Launched on November 3, 1999, ICICI Prudential Balanced Fund is an equity-oriented hybrid fund with average assets under management (AUM) of Rs 344.23 crore as of September 2012. Unlike the category, whose assets have decreased by close to 2% over the past year, the fund’s AUM has grown by nearly 20%. The fund has been ranked CRISIL Fund Rank 1 (top 10 percentile of the CRISIL Mutual Fund Rankings) in the past quarter and in the top 30 percentile since March 2011. Yogesh Bhatt (since February 2012) and Avnish Jain (since January 2011) manage the equity and the debt portion of the fund, respectively.
Investment approach
The objective of ICICI Prudential Balanced Fund is long-term capital appreciation and income generation through investments in equity and debt securities. The fixed income component in the fund helps reduce the overall risk of the portfolio. The fund aims to invest 65% to 80% of its corpus in equities and equity-related securities and the balance in debt and money market instruments. For tax purposes, balanced funds (with a greater than 65% equity holding) are treated like equity-oriented funds wherein dividends and long-term capital gains are tax free.
Performance
As on November 30, 2012, the fund has outperformed its benchmark (CRISIL BalanceEX) across all time frames (six months, one, three, five, seven and 10 years). Although the fund has underperformed the category in the five-, seven- and 10-year periods, the performance has improved in the recent periods. In the three-year time frame, the fund has outperformed with 11.9% returns compared to the benchmark’s 6.2% and the category’s 8.7%.

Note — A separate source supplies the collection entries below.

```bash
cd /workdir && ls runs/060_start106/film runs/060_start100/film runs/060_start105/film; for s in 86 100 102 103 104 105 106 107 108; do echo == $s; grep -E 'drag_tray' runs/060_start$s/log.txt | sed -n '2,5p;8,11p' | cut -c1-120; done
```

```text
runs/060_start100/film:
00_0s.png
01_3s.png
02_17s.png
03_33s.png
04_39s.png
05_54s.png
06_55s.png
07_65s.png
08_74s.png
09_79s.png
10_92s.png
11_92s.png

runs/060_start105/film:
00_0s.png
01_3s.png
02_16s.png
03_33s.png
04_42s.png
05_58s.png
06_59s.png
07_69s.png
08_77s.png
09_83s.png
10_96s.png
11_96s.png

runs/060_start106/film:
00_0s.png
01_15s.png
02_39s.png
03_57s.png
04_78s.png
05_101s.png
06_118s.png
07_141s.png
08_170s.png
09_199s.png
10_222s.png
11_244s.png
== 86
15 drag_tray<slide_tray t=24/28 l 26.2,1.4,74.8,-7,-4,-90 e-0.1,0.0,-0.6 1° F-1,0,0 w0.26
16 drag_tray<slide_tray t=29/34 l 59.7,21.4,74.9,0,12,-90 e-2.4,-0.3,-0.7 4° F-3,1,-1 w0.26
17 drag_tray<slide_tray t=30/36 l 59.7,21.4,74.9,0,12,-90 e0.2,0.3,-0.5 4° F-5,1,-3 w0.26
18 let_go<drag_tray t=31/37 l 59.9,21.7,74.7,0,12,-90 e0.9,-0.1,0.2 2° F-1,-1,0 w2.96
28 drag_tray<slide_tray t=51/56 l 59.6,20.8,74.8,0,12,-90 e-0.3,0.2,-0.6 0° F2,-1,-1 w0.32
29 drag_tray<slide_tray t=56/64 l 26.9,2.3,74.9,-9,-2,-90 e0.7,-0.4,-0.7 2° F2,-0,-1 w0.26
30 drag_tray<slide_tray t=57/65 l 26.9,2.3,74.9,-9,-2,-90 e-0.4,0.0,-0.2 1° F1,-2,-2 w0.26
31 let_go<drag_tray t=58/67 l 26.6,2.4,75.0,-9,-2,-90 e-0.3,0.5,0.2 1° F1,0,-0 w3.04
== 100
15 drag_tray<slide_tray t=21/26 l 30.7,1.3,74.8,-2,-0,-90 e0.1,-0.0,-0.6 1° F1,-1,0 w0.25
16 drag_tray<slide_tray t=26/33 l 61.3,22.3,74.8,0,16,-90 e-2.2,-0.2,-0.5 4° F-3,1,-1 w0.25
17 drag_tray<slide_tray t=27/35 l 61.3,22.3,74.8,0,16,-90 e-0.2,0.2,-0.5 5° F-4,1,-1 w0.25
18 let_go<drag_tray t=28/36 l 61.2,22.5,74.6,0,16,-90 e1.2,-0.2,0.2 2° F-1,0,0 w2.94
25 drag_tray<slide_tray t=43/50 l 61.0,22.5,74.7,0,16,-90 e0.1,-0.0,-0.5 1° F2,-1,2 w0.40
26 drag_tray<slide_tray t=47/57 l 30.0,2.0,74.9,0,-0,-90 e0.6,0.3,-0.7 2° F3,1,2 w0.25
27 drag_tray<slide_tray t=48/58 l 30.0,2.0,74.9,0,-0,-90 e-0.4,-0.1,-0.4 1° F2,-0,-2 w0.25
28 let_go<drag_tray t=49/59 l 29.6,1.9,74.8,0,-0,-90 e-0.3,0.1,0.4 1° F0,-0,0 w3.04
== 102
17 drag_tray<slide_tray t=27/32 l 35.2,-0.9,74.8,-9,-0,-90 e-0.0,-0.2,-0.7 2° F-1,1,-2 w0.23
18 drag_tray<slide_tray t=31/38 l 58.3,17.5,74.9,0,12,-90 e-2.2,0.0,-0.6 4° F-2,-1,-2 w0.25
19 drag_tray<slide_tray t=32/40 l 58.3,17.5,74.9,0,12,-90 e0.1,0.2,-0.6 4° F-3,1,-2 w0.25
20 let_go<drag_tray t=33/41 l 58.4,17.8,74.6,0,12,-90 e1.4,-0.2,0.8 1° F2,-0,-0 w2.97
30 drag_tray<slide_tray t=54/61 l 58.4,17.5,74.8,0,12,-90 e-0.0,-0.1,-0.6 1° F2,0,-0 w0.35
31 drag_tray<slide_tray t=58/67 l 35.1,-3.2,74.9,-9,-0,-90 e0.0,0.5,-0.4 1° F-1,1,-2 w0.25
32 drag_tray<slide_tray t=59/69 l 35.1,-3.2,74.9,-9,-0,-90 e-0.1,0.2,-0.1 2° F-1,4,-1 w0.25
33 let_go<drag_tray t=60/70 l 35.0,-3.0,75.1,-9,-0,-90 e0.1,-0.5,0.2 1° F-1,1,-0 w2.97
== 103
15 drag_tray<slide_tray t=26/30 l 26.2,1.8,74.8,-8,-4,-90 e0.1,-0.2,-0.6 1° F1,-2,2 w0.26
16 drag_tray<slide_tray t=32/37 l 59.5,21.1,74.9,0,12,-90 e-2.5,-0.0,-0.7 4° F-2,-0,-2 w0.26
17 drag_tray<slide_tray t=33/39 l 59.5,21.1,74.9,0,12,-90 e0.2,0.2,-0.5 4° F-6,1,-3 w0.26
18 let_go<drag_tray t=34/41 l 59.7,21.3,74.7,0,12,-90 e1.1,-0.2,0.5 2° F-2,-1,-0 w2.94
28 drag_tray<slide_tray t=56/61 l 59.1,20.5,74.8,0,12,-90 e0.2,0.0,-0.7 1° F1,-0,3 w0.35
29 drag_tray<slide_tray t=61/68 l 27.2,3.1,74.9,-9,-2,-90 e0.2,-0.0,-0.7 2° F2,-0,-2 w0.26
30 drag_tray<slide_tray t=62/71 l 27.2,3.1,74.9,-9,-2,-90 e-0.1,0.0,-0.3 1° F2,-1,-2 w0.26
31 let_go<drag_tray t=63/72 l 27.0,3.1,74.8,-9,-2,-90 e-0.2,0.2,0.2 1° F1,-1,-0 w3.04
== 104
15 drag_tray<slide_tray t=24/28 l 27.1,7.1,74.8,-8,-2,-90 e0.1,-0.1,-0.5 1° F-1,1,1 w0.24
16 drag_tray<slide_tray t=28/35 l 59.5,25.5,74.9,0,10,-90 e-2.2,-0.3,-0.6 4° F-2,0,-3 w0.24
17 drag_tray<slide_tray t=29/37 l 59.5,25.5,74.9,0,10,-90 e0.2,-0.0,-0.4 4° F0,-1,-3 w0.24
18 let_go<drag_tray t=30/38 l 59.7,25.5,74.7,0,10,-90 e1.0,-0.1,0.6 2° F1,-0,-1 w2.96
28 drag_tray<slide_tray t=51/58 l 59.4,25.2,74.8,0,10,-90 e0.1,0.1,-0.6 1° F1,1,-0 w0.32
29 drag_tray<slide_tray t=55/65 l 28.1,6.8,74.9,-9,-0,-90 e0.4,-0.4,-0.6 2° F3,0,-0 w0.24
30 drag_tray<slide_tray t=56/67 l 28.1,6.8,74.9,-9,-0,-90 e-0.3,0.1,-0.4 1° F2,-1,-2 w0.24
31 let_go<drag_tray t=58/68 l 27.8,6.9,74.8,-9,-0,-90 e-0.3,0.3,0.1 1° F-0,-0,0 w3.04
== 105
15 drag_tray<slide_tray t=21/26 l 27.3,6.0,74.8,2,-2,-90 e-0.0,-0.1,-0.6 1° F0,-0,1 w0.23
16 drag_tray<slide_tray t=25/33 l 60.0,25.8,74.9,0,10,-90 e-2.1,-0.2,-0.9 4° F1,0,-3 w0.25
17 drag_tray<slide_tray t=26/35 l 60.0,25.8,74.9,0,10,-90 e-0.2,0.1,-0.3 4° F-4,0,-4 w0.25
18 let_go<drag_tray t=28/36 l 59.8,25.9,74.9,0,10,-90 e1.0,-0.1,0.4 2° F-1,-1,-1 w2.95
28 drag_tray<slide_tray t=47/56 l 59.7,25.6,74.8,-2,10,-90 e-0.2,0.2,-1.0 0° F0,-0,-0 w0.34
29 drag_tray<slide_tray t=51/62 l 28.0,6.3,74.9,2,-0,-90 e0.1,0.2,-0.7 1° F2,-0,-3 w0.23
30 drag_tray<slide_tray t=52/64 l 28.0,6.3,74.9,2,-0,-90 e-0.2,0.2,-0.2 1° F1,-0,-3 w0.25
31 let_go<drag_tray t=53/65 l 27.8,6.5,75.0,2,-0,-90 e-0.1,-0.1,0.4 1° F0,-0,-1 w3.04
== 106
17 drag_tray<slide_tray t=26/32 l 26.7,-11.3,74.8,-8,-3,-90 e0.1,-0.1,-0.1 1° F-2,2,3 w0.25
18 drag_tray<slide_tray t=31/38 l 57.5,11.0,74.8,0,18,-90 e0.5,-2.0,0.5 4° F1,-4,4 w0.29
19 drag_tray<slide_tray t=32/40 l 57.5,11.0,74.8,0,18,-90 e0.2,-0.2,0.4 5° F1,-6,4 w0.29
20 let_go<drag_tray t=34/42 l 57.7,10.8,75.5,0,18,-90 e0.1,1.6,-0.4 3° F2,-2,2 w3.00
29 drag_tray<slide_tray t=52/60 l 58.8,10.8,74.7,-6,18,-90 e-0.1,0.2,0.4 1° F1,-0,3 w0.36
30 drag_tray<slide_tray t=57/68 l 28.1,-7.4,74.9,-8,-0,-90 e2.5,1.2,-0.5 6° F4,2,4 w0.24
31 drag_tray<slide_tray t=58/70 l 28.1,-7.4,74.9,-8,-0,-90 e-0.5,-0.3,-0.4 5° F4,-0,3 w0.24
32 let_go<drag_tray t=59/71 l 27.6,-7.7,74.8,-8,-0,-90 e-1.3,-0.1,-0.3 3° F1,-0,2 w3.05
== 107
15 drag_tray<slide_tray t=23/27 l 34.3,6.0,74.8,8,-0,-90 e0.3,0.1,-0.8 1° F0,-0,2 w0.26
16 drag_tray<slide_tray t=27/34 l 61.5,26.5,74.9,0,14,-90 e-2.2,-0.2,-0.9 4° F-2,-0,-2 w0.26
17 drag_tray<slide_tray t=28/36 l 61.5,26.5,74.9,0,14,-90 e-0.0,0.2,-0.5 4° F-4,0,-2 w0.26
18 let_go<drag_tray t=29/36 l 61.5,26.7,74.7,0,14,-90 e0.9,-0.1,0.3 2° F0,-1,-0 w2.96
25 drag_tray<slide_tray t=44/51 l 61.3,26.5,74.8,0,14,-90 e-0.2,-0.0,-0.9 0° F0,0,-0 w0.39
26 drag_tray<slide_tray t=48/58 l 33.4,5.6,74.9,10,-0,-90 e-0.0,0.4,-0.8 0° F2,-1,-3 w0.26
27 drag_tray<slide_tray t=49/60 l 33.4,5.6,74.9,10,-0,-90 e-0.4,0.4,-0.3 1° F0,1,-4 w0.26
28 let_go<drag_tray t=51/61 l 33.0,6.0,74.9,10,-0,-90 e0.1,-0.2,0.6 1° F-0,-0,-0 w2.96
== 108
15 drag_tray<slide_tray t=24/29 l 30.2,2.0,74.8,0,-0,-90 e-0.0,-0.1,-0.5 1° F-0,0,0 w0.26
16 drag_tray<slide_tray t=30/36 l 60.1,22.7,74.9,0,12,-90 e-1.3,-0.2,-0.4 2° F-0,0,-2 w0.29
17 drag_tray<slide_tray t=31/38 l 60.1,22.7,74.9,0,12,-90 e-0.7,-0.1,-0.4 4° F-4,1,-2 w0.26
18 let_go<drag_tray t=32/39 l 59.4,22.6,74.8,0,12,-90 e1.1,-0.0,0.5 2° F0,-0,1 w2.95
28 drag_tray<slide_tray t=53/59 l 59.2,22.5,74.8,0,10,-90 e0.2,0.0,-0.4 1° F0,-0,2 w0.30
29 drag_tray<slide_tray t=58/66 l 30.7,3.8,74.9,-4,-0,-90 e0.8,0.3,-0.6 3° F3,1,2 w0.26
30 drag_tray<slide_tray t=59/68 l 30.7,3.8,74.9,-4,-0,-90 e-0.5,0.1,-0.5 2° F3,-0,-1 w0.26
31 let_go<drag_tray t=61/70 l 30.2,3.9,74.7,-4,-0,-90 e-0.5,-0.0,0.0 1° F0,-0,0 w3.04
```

The fund has also outperformed the S&P CNX Nifty across one-, three-, five- and 10-year time-frames.
Further, Rs 10,000 invested in the fund since April 1, 2002 would have grown to around Rs 58,353 (CAGR of 17.9%) as on November 30, 2012. A similar investment in the benchmark and S&P CNX Nifty would have grown to Rs 38,707 (CAGR 13.3%) and Rs 51,716 (CAGR 16.6%), respectively.
A Systematic Investment Plan (SIP) investment in the fund would have resulted in double-digit returns, greater than a similar investment in the benchmark, across one-, three-, five-, seven- and 10-year time frames.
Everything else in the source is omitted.